As she rode, Irene began to daydream. This was unusual for her, as she was a practical woman; she had to make sure Dor didn’t innocently foul up the kingdom. But now, at this time of the double tension of peril to her child and to all of Xanth, she found herself dreaming. She must be more tired than she thought.

She remembered how she had participated in the defense of Xanth from the last great threat, that of the Mundane Nextwave—which was, of course, now the Lastwave, but old thought and speech habits died slowly—and had herself been King for a while, since Xanth did not have ruling Queens. The final key to victory had been Imbri the Night Mare, now honored by a commemorative statue, who had given her physical life in the cause and now was a spirit of the day, a day mare, bringing—”

“Mare Imbrium!” Irene exclaimed abruptly. “It’s you!”

And, of course, it was. Now she could see the faint shadow-outline of her friend, running beside Chem.

“I thought you knew,” Chem said. “Imbri joined us several minutes ago.”

“I’m not as alert to her as you are,” Irene said, disgruntled. “You share your soul with her.”

“True,” Chem agreed. “But it is you she has the message for, except that she doesn’t want to call it that.”

“Well, let’s have it!” Irene cried. “By whatever name!”

Now she was fully alert, and the day mare couldn’t communicate with her directly. Chem had to translate, for the centaur’s soul-affinity gave her a special understanding.

“Imbri says Hugo and Ivy and Stanley are safe, but—”

“Stanley?”

“Remember, Glory and Hardy told us. The rejuvenated Gap Dragon. They are safe, but need help. They’re going after the wiggle nest directly.” “That’s impossible!” Irene protested. “No one can approach a wiggle nest!”

“So we thought,” Chem agreed. “But Imbri says they are using a forget-whorl as a shield, and plan to use the whorl to wipe out the nest. We must promise not to reveal that she told us this, because she’s not supposed to—”

“I promise!” Irene exclaimed. “But how—a forget-whorl—”

“I believe that could be effective,” Chem said. “If the whorl does to the wiggles what it does to most creatures, they will forget how to zap, and cease to be a danger to the rest of Xanth. I suspect this is a stroke of genius, though how they ever thought of it—”

“No one can even
see
a whorl!” Irene protested.

“It is amazing,” Chem agreed. “Imbri says Hugo is locating the whorl by using flying fruit—”

“But all Hugo’s fruit is rotten!”

“Not any more. Not according to Glory Goblin or Brontes the Cyclops. Imbri merely confirms that Hugo has perfected his talent, and is now a good deal smarter and handsomer than before. A woman has to be responsible.”

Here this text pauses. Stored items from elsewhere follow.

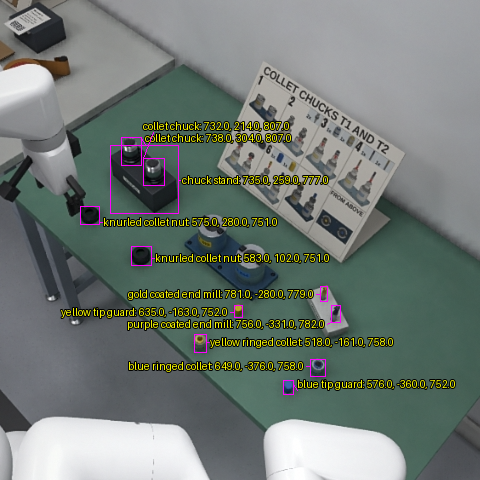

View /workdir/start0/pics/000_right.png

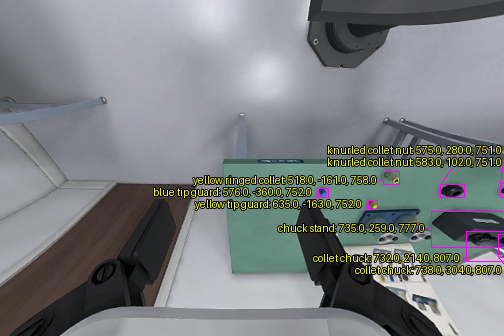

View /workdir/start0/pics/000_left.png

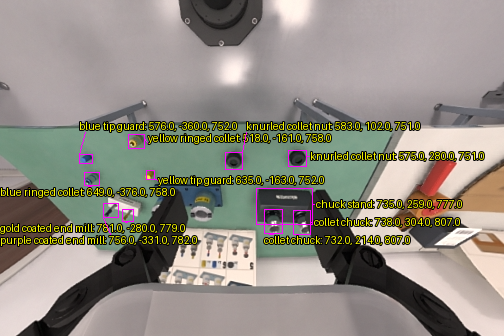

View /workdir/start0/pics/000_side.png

“Or a little girl,” Irene agreed. “I keep forgetting how much power Ivy seems to be manifesting.”

“And the little dragon is fanning the whorl forward with his wings—”

“But the Gap Dragon’s wings are vestigial! They’re hardly noticeable! They can’t—”

“They seem to have grown. I suspect your daughter has something to do with that, too.”

The rest of the light dawned. “Only the talent of a Sorceress could account for all the changes we have noted!”

“A Sorceress,” Chem agreed. “She was perhaps too close to you, so you didn’t realize. Ivy will one day be King of Xanth.”

“When my generation passes,” Irene murmured, awed by the vision of it. This was more than she had hoped for!

Then common sense prevailed. “Three children can’t take a risk like that!” Irene said. “We can’t allow it! Those wiggles are the most deadly menace in Xanth! We’ve got to get them out of there!”

“We can’t,” Chem said. “Imbri reports the wiggles are so thick where the children are that no one else can approach.”

“But—”

“All we can do is fight the wiggles where we encounter them, and hope that Ivy and her friends get through by themselves.”

“But Ivy’s only three years old!”

“And a Sorceress.”

Irene stifled her reply, as it could only have debased a long friendship and would not have rescued her threatened child. She wanted a live daughter, not a dead Sorceress!

They had been moving along rapidly, covering much more distance in an hour than the children could have done. Guided by Mare Imbri’s indication of the location of the children, Irene knew they were now very close.